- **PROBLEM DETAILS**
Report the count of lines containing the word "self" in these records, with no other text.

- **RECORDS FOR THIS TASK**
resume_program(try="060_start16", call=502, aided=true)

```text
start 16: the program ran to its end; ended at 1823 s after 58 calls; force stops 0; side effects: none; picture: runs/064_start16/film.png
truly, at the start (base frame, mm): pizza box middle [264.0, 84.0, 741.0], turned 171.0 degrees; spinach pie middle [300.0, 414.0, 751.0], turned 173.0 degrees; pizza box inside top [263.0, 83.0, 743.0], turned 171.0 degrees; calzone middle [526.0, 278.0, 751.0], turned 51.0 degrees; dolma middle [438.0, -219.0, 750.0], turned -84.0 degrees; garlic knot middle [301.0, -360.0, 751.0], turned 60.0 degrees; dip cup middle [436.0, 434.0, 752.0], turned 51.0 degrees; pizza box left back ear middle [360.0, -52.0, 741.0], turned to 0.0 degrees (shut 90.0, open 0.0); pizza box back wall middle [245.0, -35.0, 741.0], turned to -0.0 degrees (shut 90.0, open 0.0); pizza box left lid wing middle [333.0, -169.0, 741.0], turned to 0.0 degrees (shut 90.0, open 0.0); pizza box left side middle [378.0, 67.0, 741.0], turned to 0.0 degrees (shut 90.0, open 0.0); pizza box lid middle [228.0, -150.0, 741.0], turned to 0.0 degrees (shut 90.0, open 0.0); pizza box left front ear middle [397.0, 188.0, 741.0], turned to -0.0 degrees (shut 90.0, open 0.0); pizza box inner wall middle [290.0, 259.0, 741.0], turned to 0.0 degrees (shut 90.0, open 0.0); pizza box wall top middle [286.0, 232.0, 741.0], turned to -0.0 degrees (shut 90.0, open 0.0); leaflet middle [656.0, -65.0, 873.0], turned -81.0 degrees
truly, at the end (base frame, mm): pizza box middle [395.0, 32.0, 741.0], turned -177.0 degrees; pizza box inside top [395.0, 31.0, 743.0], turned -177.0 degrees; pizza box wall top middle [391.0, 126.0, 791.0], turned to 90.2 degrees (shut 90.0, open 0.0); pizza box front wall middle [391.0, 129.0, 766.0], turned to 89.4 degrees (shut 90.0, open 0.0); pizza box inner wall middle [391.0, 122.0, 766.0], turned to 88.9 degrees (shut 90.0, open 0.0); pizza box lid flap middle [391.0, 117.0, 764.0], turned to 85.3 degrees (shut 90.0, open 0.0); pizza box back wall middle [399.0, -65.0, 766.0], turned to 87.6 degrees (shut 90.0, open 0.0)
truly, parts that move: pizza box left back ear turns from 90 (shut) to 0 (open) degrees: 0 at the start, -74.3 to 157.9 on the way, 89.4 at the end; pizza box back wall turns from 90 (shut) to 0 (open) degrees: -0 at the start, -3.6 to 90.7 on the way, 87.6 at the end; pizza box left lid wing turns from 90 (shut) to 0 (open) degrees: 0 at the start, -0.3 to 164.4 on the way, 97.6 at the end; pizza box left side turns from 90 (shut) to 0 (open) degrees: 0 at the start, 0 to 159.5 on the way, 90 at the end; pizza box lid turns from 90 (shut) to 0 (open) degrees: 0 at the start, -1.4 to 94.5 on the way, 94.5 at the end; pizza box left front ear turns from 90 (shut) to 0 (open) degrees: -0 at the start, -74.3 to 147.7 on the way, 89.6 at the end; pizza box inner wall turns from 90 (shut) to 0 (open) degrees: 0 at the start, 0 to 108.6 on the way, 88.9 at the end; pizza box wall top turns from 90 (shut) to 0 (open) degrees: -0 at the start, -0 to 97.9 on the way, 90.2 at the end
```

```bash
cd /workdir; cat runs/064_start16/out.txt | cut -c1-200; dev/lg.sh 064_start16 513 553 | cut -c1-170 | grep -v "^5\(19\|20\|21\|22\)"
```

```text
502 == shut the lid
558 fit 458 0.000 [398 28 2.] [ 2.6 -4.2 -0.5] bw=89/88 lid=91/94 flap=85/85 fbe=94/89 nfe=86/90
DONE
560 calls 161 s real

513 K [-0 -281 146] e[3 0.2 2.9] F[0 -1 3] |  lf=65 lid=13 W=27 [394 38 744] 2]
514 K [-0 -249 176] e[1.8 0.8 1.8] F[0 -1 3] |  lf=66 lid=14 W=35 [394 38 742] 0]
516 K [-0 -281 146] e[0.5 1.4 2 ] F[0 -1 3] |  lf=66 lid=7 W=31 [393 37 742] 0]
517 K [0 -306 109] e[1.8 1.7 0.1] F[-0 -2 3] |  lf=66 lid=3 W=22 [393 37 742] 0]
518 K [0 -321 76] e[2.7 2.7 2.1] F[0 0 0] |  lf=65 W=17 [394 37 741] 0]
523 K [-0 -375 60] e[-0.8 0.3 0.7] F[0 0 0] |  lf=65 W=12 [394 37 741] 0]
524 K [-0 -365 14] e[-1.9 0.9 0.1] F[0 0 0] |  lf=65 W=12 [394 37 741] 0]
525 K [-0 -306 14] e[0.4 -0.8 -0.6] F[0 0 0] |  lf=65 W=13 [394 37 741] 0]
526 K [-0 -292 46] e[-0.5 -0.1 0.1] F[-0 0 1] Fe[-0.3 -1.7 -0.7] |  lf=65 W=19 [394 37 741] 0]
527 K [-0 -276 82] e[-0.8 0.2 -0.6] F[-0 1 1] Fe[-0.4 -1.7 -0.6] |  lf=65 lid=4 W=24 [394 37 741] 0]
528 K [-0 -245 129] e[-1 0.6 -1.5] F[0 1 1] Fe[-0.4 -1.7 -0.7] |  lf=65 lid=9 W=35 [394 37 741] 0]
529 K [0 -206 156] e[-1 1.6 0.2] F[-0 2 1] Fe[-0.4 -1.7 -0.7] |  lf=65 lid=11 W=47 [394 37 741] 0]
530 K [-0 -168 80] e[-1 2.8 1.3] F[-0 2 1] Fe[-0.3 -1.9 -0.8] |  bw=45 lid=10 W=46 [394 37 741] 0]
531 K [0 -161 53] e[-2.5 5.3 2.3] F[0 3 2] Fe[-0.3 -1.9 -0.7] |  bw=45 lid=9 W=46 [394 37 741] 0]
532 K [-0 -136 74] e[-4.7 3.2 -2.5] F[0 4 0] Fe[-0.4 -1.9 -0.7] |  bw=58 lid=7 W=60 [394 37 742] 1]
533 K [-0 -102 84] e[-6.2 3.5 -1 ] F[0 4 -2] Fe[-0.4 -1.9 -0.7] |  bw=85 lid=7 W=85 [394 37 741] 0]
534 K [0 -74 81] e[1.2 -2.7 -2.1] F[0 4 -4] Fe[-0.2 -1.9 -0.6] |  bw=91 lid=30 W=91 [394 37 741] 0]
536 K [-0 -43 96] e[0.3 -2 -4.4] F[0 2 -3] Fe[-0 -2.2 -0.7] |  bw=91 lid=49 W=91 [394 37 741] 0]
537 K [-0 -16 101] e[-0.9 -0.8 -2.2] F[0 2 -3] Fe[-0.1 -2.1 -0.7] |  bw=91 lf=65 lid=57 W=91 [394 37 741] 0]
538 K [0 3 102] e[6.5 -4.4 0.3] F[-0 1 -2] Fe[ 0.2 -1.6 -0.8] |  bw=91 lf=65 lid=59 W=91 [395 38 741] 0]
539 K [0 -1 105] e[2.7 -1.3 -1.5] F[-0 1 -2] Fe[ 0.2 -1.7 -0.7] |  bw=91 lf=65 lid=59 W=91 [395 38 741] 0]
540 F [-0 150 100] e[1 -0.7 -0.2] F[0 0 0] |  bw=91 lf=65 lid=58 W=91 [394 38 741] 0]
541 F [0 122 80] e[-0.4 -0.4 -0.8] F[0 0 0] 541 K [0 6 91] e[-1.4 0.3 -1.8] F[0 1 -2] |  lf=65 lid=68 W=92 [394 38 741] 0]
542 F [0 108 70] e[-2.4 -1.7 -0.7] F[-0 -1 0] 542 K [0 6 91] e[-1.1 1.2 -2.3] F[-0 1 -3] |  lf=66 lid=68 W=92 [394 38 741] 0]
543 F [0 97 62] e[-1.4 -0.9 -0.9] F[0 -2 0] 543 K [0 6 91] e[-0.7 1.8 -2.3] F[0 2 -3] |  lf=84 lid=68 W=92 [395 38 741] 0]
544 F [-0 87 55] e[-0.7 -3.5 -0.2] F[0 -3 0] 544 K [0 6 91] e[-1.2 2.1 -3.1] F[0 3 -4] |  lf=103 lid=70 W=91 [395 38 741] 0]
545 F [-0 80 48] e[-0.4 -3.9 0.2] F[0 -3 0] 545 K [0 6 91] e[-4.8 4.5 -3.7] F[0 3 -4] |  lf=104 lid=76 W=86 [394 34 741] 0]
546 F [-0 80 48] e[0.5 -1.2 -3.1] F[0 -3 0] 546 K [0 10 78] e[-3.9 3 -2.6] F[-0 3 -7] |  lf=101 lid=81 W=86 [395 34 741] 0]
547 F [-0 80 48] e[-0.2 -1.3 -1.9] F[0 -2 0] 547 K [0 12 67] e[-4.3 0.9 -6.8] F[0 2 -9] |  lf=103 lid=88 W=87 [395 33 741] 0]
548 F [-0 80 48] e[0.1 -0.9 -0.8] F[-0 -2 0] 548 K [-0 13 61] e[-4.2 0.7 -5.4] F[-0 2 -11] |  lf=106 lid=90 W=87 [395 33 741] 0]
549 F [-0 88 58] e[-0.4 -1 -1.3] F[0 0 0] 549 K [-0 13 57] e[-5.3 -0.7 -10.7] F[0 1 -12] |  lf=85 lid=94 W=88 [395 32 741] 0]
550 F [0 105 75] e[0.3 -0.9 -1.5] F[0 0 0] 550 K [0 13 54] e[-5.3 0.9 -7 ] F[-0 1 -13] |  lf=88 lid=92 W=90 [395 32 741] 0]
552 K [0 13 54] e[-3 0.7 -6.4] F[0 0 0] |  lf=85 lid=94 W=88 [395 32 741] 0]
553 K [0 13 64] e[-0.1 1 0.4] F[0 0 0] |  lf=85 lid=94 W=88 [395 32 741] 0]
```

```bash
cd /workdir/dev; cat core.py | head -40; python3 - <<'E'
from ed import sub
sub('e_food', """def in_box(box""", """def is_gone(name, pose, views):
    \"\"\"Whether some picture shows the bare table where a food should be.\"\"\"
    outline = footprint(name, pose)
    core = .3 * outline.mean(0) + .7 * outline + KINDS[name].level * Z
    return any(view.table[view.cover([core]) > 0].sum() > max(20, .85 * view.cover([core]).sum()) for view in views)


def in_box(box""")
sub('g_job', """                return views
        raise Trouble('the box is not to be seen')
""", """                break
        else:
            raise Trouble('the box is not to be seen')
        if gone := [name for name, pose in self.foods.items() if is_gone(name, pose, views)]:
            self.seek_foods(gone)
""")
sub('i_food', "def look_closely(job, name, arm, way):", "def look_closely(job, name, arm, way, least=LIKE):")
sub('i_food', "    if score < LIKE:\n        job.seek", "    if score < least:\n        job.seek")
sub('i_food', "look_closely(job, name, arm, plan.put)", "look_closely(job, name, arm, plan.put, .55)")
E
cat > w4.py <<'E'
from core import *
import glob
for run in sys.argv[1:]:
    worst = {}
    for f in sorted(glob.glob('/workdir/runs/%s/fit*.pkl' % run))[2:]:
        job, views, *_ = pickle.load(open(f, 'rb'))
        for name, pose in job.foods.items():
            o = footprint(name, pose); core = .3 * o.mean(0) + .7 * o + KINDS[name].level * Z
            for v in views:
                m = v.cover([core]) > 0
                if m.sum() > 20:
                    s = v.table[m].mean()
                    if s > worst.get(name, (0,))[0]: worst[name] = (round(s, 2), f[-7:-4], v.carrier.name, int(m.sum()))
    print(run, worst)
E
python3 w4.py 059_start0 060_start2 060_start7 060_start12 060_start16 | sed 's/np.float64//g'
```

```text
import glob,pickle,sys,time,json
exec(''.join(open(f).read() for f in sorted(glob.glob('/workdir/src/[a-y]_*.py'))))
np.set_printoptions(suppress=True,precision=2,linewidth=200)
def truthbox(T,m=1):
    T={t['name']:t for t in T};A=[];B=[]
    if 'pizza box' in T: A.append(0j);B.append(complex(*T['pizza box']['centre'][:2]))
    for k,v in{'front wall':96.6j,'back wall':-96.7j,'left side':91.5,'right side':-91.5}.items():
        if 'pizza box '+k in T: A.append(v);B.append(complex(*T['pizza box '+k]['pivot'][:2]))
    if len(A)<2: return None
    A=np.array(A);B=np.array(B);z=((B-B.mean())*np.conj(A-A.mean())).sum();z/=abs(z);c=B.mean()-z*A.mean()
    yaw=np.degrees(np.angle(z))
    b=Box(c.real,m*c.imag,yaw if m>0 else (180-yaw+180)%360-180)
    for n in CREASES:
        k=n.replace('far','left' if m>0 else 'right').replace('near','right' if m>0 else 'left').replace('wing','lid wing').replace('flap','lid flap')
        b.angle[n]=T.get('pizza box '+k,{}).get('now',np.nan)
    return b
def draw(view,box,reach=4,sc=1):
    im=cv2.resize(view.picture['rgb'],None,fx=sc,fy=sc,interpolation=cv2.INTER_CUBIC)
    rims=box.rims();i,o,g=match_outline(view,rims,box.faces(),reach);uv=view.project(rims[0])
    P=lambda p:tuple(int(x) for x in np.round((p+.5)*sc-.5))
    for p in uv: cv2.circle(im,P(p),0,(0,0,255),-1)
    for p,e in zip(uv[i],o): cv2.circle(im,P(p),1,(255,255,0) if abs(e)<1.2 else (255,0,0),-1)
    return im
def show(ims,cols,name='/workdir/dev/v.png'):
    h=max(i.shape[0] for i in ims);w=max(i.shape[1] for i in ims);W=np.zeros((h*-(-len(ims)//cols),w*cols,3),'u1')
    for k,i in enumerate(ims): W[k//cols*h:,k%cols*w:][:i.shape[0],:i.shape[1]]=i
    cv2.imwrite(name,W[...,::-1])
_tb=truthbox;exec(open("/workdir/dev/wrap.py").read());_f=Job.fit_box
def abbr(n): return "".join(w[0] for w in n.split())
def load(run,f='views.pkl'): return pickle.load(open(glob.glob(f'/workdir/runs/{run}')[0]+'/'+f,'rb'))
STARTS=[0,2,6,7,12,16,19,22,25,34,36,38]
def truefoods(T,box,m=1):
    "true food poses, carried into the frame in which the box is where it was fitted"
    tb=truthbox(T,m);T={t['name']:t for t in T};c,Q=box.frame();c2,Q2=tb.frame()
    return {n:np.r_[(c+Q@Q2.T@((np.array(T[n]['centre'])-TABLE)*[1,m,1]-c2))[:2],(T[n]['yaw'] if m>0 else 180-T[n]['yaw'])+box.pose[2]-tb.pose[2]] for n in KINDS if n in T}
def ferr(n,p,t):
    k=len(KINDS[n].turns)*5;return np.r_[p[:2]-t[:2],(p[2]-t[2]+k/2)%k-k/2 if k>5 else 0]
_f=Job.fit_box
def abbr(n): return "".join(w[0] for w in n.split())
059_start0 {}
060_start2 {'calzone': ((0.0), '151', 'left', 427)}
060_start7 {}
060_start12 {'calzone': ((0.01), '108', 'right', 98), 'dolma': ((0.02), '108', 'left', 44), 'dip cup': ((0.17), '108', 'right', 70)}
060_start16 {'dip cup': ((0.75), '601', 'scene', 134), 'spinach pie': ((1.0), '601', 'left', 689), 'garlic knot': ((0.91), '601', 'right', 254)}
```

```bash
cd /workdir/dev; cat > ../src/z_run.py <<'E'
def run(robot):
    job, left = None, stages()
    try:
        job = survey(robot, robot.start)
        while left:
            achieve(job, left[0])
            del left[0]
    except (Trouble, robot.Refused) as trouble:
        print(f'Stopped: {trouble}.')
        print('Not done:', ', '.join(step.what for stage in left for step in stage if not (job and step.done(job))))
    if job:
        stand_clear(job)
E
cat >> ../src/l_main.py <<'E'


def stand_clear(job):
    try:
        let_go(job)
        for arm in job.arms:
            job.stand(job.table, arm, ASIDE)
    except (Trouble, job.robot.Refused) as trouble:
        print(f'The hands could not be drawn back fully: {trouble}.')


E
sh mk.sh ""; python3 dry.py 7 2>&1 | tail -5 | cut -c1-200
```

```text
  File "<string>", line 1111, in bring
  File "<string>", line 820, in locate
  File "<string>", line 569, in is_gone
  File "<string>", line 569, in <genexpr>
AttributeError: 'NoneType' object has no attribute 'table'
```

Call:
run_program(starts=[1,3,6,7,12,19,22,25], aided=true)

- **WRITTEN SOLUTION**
2